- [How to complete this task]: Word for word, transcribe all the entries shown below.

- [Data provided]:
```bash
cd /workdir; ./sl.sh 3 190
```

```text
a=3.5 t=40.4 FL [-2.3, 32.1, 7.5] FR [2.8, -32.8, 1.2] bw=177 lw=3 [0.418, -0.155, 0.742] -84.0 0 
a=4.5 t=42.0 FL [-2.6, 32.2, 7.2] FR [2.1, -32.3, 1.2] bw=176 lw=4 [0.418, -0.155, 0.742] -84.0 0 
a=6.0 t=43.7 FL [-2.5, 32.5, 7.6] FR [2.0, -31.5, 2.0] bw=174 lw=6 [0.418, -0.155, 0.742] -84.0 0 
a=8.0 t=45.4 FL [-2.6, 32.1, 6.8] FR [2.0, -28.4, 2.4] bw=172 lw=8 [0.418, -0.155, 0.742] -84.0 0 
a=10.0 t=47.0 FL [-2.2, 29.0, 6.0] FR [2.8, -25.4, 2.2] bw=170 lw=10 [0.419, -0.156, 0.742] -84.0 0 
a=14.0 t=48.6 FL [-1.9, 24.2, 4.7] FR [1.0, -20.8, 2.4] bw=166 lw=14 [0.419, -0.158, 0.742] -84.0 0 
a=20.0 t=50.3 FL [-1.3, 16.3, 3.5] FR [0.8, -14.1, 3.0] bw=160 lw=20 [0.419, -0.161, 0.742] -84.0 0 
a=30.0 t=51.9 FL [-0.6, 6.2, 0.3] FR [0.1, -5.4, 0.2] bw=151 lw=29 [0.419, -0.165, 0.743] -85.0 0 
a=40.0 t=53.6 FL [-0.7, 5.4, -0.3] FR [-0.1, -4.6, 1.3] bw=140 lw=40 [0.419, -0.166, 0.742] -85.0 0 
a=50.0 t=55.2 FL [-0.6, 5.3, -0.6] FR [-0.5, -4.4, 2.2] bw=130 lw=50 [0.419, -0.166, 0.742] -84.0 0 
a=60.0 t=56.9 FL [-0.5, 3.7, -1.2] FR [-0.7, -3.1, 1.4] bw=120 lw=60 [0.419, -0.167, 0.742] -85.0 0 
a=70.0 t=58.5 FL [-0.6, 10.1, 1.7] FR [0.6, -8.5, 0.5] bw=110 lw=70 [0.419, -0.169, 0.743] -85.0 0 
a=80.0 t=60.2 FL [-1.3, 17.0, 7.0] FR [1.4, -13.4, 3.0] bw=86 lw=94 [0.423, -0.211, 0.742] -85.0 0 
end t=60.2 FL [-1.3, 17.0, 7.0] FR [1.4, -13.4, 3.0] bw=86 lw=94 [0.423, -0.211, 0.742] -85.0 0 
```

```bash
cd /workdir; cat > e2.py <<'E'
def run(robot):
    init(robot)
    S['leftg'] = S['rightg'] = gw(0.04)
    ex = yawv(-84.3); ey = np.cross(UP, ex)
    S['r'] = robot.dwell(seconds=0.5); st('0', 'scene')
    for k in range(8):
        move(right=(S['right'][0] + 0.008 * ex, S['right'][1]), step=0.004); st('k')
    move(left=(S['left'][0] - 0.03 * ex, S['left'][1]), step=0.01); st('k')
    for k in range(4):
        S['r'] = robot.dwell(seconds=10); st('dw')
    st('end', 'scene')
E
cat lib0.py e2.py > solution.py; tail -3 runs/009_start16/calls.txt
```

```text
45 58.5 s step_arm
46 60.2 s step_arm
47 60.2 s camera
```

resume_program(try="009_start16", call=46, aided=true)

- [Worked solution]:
```bash
cd /workdir; ./sl.sh 3 190
```

```text
a=3.5 t=40.4 FL [-2.3, 32.1, 7.5] FR [2.8, -32.8, 1.2] bw=177 lw=3 [0.418, -0.155, 0.742] -84.0 0 
a=4.5 t=42.0 FL [-2.6, 32.2, 7.2] FR [2.1, -32.3, 1.2] bw=176 lw=4 [0.418, -0.155, 0.742] -84.0 0 
a=6.0 t=43.7 FL [-2.5, 32.5, 7.6] FR [2.0, -31.5, 2.0] bw=174 lw=6 [0.418, -0.155, 0.742] -84.0 0 
a=8.0 t=45.4 FL [-2.6, 32.1, 6.8] FR [2.0, -28.4, 2.4] bw=172 lw=8 [0.418, -0.155, 0.742] -84.0 0 
a=10.0 t=47.0 FL [-2.2, 29.0, 6.0] FR [2.8, -25.4, 2.2] bw=170 lw=10 [0.419, -0.156, 0.742] -84.0 0 
a=14.0 t=48.6 FL [-1.9, 24.2, 4.7] FR [1.0, -20.8, 2.4] bw=166 lw=14 [0.419, -0.158, 0.742] -84.0 0 
a=20.0 t=50.3 FL [-1.3, 16.3, 3.5] FR [0.8, -14.1, 3.0] bw=160 lw=20 [0.419, -0.161, 0.742] -84.0 0 
a=30.0 t=51.9 FL [-0.6, 6.2, 0.3] FR [0.1, -5.4, 0.2] bw=151 lw=29 [0.419, -0.165, 0.743] -85.0 0 
a=40.0 t=53.6 FL [-0.7, 5.4, -0.3] FR [-0.1, -4.6, 1.3] bw=140 lw=40 [0.419, -0.166, 0.742] -85.0 0 
a=50.0 t=55.2 FL [-0.6, 5.3, -0.6] FR [-0.5, -4.4, 2.2] bw=130 lw=50 [0.419, -0.166, 0.742] -84.0 0 
a=60.0 t=56.9 FL [-0.5, 3.7, -1.2] FR [-0.7, -3.1, 1.4] bw=120 lw=60 [0.419, -0.167, 0.742] -85.0 0 
a=70.0 t=58.5 FL [-0.6, 10.1, 1.7] FR [0.6, -8.5, 0.5] bw=110 lw=70 [0.419, -0.169, 0.743] -85.0 0 
a=80.0 t=60.2 FL [-1.3, 17.0, 7.0] FR [1.4, -13.4, 3.0] bw=86 lw=94 [0.423, -0.211, 0.742] -85.0 0 
end t=60.2 FL [-1.3, 17.0, 7.0] FR [1.4, -13.4, 3.0] bw=86 lw=94 [0.423, -0.211, 0.742] -85.0 0 
```

```bash
cd /workdir; cat > e2.py <<'E'
def run(robot):
    init(robot)
    S['leftg'] = S['rightg'] = gw(0.04)
    ex = yawv(-84.3); ey = np.cross(UP, ex)
    S['r'] = robot.dwell(seconds=0.5); st('0', 'scene')
    for k in range(8):
        move(right=(S['right'][0] + 0.008 * ex, S['right'][1]), step=0.004); st('k')
    move(left=(S['left'][0] - 0.03 * ex, S['left'][1]), step=0.01); st('k')
    for k in range(4):
        S['r'] = robot.dwell(seconds=10); st('dw')
    st('end', 'scene')
E
cat lib0.py e2.py > solution.py; tail -3 runs/009_start16/calls.txt
```

```text
45 58.5 s step_arm
46 60.2 s step_arm
47 60.2 s camera
```

resume_program(try="009_start16", call=46, aided=true)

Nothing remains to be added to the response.